LIBOR Cessation is June 30, 2023


LIBOR will cease to be published as a representative index rate after June 30, 2023. Read on to learn what you need to know about LIBOR cessation.

LIBOR Cessation

On June 30, 2023, USD LIBOR will cease to be a representative index rate. At this time, working in partnership with our Customers, the vast majority of TD loans with USD LIBOR rates will have transitioned to indices based upon the Secured Overnight Financing Rate (SOFR) as recommended by US regulators, specifically CME Term SOFR.

Under the US Adjustable Interest Rate (LIBOR) Act (the "Act"), signed into law by President Biden in 2022, in-scope USD LIBOR loan contracts governed by US law will automatically convert to adjusted Term SOFR if an amendment is not completed before July 1, 2023.

A small number of TD loan contracts not covered by the LIBOR Act may continue in LIBOR as published by the ICE Benchmark Association and calculated on a synthetic basis (Synthetic LIBOR) through the end of September 2024. However, Synthetic LIBOR for loan contracts will be calculated similarly to adjusted Term SOFR. Other contracts may fallback to other specified rates.

TD Bank is here to help if you have any questions or need assistance.
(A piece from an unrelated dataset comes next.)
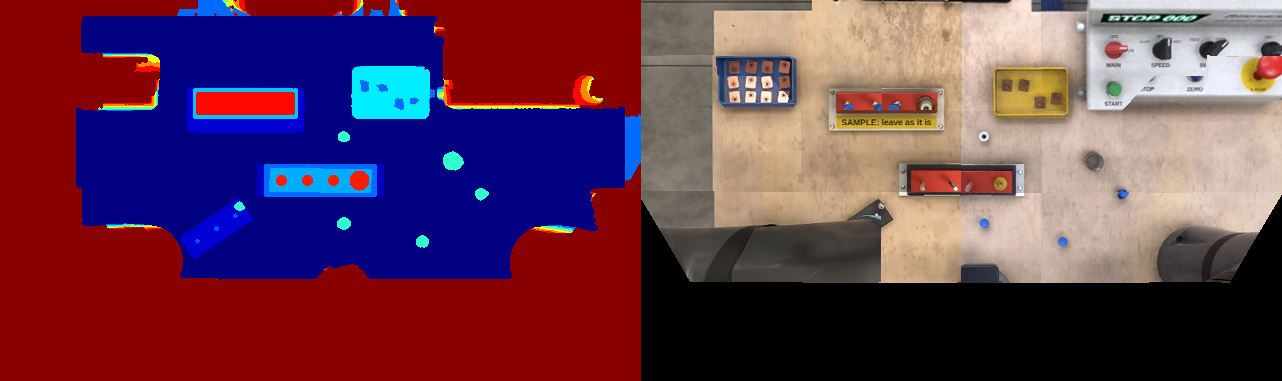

As always, please reach out to your TD Relationship Manager.

Background

A key reason to end LIBOR was set in motion by the 2008 financial crisis which revealed LIBOR's lack of transparency and vulnerability to manipulation. Over time, however, as the number of transactions has decreased, it relied more heavily on subjective judgment.

On March 5, 2021 the ICE Benchmark Administration (IBA), the administrator for LIBOR, announced that it planned to stop publishing USD LIBOR as of the dates below. They extended the publication of remaining USD LIBOR tenors until June 30, 2023 to allow legacy contracts to mature or be renewed on an ARR before LIBOR ceases to be published.

IBOR Currency

Final Publication Date

USD LIBOR

June 30, 2023

CDOR

June 30, 2024

Industry groups like the Federal Reserve Bank of New York's Alternative Reference Rates Committee (ARRC) Alternative Reference Rates Committee (newyorkfed.org) and the International Swaps and Derivatives Association www.ISDA.org worked to identify new reference rates. The ARRC recommended the Secured Overnight Finance Rate (SOFR ) as an index to replace LIBOR in loans and other financial instruments.

Private industry providers published other ARRs in addition to SOFR, including the credit sensitive rate such as the Bloomberg Short-Term Bank Yield index (BSBY) and Ameribor published by the American Financial Exchange.

TD Bank offers SOFR-priced products and continues to evaluate credit sensitive ARRs for future use on a product-by-product basis.

Making the switch from LIBOR – TD adopts SOFR First strategy

TD adopts SOFR First strategy

TD no longer issues new LIBOR products effective November 1, 2021. All new deals and most renewals are being priced using an ARR. TD selected the SOFR as the primary ARR for use in existing contracts priced at USD LIBOR. Because SOFR is a nearly risk-free index based on transactions secured by US treasuries, it has historically been a lower rate than USD LIBOR, which is unsecured and is sensitive to market credit stress. The 5 year average historical difference between USD LIBOR and SOFR is approximately 11.5 basis points (bps) and may change over time. Market SOFR pricing is anticipated to include margins that reflect historic differences with LIBOR.

A seamless shift

To provide our Customers with a smooth transition from LIBOR, we established a company-wide initiative several years ago focused on:

  1. Participating in industry groups exploring new benchmark rates

  2. Choosing the best ARRs for each TD product

  3. Improving systems and other infrastructure to prepare for the switch

  4. Communicating with you about upcoming changes

  5. Amending LIBOR contracts with updated fallback to assist in the transition

    • "Fallback" refers to contract provisions that permit replacement of LIBOR with an ARR within a designated time frame
  6. Creating efficient processes for updating existing products

If you have any questions, reach out to your TD representative.

Transitioning LIBOR-indexed loans with swaps

In alignment with the LIBOR Act, outstanding LIBOR-indexed loans with swaps will transition after June 30, 2023 to a forward-looking alternative index rate based on SOFR.

In most cases, this will be one-month Term SOFR plus the LIBOR Act credit spread adjustment of 0.11448% (Adjusted Term SOFR). The swap will transition to daily compounded SOFR plus the LIBOR Act credit spread adjustment of 0.11448%.

Because the loan and swap contracts have different indices, the floating interest rates on the two contracts may not be equal and offsetting. Customers may be required to pay amounts in addition to what is currently required under LIBOR-indexed loan and swap contracts. This difference will exist until both contracts are amended to Term SOFR with a spread adjustment that allows the original swap fixed rate to remain unchanged.